What are the reasons for business failures? This is a question that many business
researchers and analysts ponder and pursue the answer to. I researched the Internet to find an answer
and found many lists of possible (suggested) causes for business failure for
small businesses. Nothing found
suggests that any one cause can be shown to account for most business
failures.
But rather, my Internet research found more than 40 causes
suggested by various business researches and analysts. Many of the 40 possible causes are identified
at these three websites: the first, a US
Small Business Administration site (click here); the second, (click here) (a
PDF file) shows a study conducted for the Washington State Governor; and the
third, the best-guess opinion of a long-term, and presumably knowledgeable,
business researcher and analyst (click here).
Other similar websites add additional causes not identified at these
sites. Many of the lists at these websites
identify the same causes, with some of the sites giving a ranking of the most
likely to less likely.
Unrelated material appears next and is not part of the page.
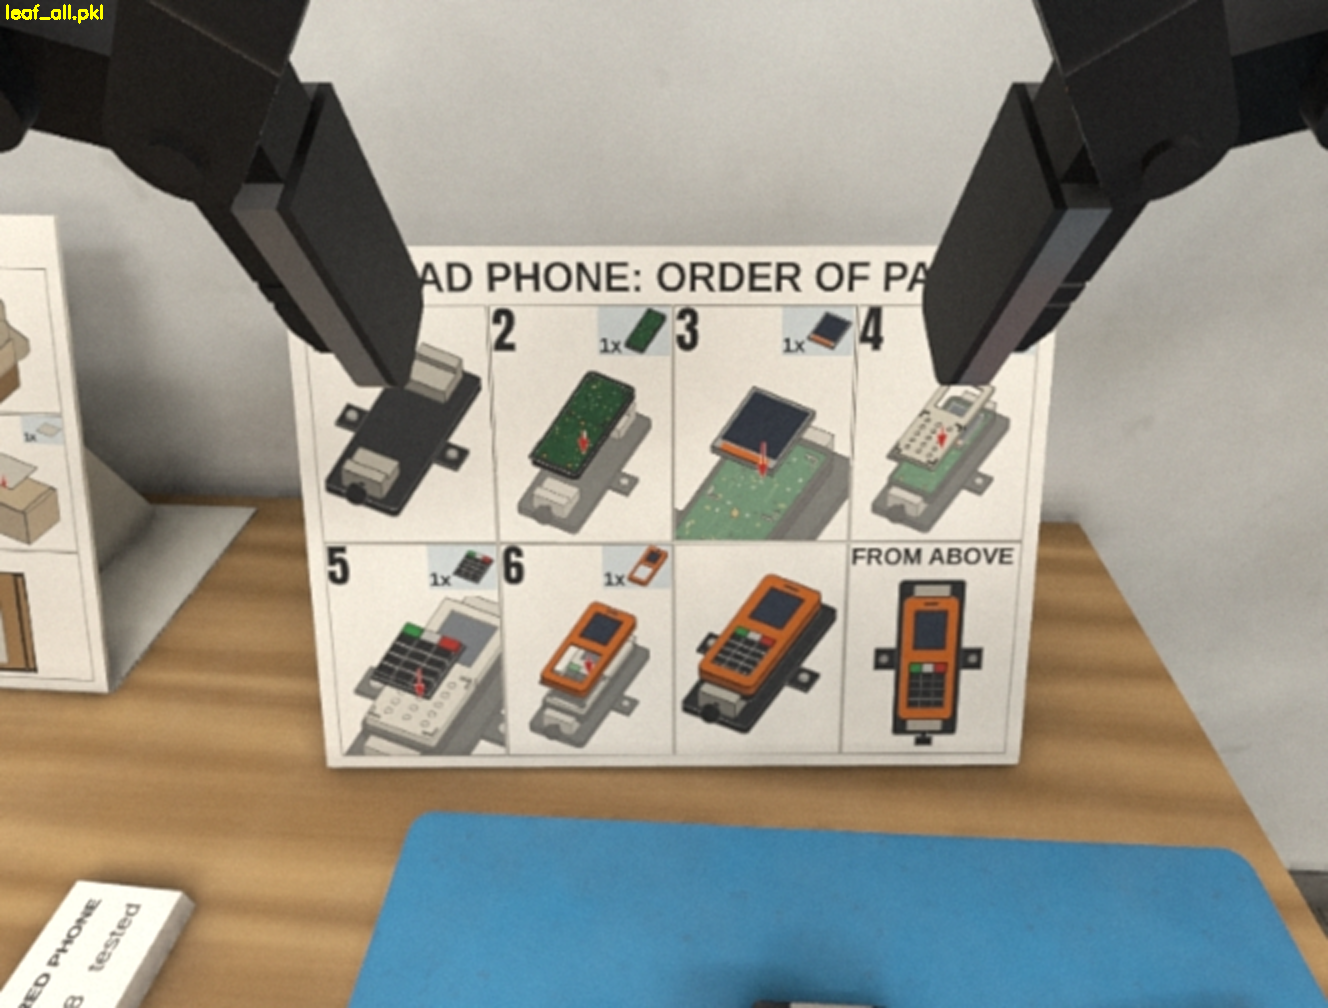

However, I did not find statistical studies that show
the predominance of some causes over other causes.
In analyzing these lists, I realized that several of the
suggested business failure causes might be prevented by good accounting and the
competent analysis of the accounting data.
This suggested to me that these accounting–related causes could serve to
alert the small business owner and accountant to critical problems that good
accounting can address and, in doing so, guide the business decision-makers on
ways to reduce the risk of business failing.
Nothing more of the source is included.